Saturday, December 22, 2012

μιᾶς γυναικὸς ἄνδρα :: One-Woman-Man

The phrase μιᾶς γυναικὸς ἄνδρα in 1 Tim 3:2 has often been misunderstood and used in inappropriate ways. The phrase literally refers to a “one-women-man.” While some have suggested polygamy as the background, this is unlikely.[1] It is also unlikely that this refers to the requirement for an overseer to have a wife.  Rather, many scholars take this as a reference to marital faithfulness, understanding this as the quality of relationships expected from those who are married.[2]

I would like to suggest that the counterpart in 1 Tim 5:9 adds to the probability of this interpretation. In 5:9 Paul refers to ἑνὸς ἀνδρὸς γυνη, literally a “one-man-women.” In the first century women were not allowed to have multiple husbands or partners. Next, the context of chapter five is a discussion of widows (χήρα). The phrase must therefore refer to the quality of relationship experienced between the widow and her now deceased husband. To be accepted as a widow on the list, the widow must have been faithful in her marital relationship.

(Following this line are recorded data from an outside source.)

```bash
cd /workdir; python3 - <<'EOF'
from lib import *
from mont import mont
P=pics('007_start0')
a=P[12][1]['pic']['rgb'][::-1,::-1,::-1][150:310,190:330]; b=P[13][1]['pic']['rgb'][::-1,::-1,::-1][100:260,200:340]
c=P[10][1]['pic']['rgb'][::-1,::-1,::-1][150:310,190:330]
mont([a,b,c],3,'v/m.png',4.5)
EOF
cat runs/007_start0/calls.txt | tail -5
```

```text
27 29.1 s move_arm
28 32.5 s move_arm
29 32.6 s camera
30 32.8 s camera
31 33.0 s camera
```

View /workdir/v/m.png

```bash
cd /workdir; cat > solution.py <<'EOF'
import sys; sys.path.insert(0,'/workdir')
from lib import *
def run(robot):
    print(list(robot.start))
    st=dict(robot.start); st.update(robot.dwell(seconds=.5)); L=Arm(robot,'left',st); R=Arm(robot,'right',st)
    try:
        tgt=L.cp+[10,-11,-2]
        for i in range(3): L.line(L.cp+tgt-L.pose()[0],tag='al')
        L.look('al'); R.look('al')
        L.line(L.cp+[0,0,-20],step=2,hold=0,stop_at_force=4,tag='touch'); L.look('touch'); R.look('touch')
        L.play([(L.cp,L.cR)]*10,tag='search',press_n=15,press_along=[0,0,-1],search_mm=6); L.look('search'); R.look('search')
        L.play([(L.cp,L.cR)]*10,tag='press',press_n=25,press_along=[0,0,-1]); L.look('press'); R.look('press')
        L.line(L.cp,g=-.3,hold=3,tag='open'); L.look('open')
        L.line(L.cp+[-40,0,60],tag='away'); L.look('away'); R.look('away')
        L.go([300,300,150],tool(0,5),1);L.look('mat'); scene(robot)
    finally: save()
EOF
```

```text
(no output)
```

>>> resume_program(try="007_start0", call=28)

Thus, in 3:2, where Paul is discussing the character of leaders, it does not refer to the marital status required for those who are overseers, but rather the quality of relationship expected from those who are or were married. And thus, it refers to fidelity in marriage. This fits well with the whole section which focuses more on character qualifications than on status.

Douglas Moo acknowledges that this phrase need not exclude “unmarried men or females from the office … it would be going too far to argue that the phrase clearly excludes women….”[3] Thomas Schreiner acknowledges, “The requirements for elders in 1 Tim 3:1–7 and Titus 1:6–9, including the statement that they are to be one-woman men, does not necessarily in and of itself preclude women from serving as elders….”[4]

This is consistent with the argument above which notes that the most plausible explanation is to take the phrase μιᾶς γυναικὸς ἄνδρα as a reference to marital fidelity.

[1] Although, S. M. Baugh, “Titus,” in Zondervan Illustrated Bible Backgrounds Commentary ed. C. E. Arnold (Grand Rapids: Zondervan, 2002), 3:501-2, suggests that this may be a directive prohibiting men from having concubines, and thus committing adultery, which amounts to polygamy.

[2] Sydney Page, “Marital Expectations of Church Leaders in the Pastoral Epistles,” JSNT 50 (1993): 105-20 and Towner 250-51 n. 42.

[3] Douglas J. Moo, “The Interpretation of 1 Timothy 2:11–15: A Rejoinder,” Trinity Journal 2 NS (1981): 198–222, 211.

[4] Thomas R. Schreiner’s “Philip Payne on Familiar Ground: A Review of Philip B. Payne, Man and Woman, One in Christ: An Exegetical and Theological Study of Paul’s Letters.” JBMW (Spring 2010): 33–46, 35.